The theatre seems keen. Although nothing's been officially scheduled, a spokesman says: "If that's what Harold wants to do, we're not going to stand in his way."

Pinter, meanwhile, may yet change his mind about retirement. In the late 1980s, he also announced plans to hang up his pen and concentrate on politics - but then relented, and wrote another seven plays.

* BORIS JOHNSON may live to regret this week's Spectator cover, showing Charles Kennedy, Tony Blair and Michael Howard in the shadow of a skeletal hand, representing the Daily Mail .

According to chums, Johnson reckons that - if sacked by the Barclay brothers - he could earn a small fortune writing for Associated Newspapers. But sources at the Mail say that may no longer be the case.
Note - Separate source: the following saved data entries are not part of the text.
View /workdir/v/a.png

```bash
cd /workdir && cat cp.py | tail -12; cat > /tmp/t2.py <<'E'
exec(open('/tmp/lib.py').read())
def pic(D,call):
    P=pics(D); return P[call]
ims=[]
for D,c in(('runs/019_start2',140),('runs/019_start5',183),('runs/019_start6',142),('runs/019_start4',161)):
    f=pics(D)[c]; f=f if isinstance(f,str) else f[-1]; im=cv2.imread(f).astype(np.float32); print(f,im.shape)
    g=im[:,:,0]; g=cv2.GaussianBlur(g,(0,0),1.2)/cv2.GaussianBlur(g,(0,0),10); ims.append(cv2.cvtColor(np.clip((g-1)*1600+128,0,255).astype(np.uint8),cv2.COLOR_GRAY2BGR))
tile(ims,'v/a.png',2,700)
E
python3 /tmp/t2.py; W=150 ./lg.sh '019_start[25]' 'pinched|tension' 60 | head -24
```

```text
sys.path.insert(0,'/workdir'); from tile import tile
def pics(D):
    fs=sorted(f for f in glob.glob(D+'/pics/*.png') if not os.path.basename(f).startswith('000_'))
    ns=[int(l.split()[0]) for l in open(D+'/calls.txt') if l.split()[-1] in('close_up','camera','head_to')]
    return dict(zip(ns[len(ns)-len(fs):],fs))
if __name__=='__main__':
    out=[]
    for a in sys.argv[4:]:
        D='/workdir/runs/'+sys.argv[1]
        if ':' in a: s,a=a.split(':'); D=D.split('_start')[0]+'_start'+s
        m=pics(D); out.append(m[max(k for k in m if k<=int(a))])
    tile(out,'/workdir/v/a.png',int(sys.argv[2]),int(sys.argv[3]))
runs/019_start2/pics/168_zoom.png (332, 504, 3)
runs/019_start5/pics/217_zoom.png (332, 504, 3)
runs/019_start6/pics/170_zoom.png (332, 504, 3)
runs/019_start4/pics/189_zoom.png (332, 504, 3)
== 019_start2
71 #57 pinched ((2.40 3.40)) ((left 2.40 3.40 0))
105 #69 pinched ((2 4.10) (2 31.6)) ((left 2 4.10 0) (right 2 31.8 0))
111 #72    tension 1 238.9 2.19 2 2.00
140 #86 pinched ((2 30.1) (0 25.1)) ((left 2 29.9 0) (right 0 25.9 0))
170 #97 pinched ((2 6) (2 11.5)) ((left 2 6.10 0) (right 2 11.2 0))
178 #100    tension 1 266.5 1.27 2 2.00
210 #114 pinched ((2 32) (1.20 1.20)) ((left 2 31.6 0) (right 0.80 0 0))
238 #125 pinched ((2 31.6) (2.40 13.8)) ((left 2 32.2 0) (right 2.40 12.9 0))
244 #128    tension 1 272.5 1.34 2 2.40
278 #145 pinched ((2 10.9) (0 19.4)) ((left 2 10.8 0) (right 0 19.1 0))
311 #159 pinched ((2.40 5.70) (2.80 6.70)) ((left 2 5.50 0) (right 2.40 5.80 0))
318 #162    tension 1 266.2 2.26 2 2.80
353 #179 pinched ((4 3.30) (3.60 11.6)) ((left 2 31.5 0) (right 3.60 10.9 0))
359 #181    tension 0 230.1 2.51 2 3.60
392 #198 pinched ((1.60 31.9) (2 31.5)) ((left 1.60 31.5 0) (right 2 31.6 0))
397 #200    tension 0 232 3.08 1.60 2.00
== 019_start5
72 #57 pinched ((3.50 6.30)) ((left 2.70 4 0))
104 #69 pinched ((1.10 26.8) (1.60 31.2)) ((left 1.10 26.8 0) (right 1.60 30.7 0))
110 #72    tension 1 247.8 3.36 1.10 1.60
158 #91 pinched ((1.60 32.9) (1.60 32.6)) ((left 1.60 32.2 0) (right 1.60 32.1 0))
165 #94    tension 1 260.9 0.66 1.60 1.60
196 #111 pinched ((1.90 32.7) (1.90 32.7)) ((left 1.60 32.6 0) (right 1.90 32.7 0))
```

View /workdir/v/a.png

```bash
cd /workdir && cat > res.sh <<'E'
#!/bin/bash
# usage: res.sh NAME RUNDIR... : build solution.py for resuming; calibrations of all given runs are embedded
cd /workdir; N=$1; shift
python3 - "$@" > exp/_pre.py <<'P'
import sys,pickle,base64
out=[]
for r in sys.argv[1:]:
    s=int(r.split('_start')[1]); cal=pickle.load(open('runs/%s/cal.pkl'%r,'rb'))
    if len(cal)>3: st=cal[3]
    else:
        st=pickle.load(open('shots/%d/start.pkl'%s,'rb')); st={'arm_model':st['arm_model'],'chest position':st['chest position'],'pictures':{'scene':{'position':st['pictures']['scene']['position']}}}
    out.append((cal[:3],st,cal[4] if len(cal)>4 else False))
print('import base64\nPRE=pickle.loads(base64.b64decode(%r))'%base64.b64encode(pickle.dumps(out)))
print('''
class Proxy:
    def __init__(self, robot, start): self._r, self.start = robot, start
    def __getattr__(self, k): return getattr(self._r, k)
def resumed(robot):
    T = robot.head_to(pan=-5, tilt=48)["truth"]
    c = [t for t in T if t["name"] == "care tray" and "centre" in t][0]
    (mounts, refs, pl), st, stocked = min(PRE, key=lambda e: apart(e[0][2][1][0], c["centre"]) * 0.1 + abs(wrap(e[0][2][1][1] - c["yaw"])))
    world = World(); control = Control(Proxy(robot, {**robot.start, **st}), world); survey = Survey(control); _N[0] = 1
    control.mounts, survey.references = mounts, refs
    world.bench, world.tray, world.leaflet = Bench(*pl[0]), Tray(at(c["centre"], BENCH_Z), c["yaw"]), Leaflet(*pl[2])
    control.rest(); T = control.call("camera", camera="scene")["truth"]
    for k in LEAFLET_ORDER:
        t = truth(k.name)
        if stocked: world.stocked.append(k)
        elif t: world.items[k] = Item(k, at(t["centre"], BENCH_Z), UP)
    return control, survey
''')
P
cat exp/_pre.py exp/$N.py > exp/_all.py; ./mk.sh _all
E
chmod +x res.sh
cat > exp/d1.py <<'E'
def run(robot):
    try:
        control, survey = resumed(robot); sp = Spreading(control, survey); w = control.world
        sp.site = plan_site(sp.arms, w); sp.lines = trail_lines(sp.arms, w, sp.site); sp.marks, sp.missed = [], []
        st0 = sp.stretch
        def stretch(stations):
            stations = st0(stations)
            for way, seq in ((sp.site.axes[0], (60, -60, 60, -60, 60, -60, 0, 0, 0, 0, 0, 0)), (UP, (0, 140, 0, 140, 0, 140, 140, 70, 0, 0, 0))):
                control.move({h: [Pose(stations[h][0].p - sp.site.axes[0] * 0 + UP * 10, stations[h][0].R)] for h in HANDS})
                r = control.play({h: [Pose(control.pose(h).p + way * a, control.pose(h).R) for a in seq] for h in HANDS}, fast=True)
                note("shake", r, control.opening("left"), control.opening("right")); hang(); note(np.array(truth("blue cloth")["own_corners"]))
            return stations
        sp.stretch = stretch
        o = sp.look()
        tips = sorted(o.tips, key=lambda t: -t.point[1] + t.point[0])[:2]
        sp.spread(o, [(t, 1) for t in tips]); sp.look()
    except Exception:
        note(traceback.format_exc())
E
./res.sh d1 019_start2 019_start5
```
"First Boris fell out with our columnist, Stephen Glover, now he's published this front-page attack," I'm told.

"Paul Dacre is unlikely to help someone who so plainly holds his paper in such low regard."

* A signal honour for Sir Terence Conran: the interior design guru Keith Hobbs - a former business associate, with whom he fell out a few years back - has bought a pet hamster and christened it Terence.

The rodent joins another hamster called Norman (after Lord Foster) in his household menagerie. But friends say it's a backhanded tribute.

"Nasty Norman keeps breaking into Terence's cage, stealing his food, and rogering him senseless," I'm told. "Keith finds it hilarious."

If Sir Terence feels upset, he only has himself to blame. Once asked: "If you could do away with someone, who would it be and how would you do it?", he replied: "Keith Hobbs, slowly."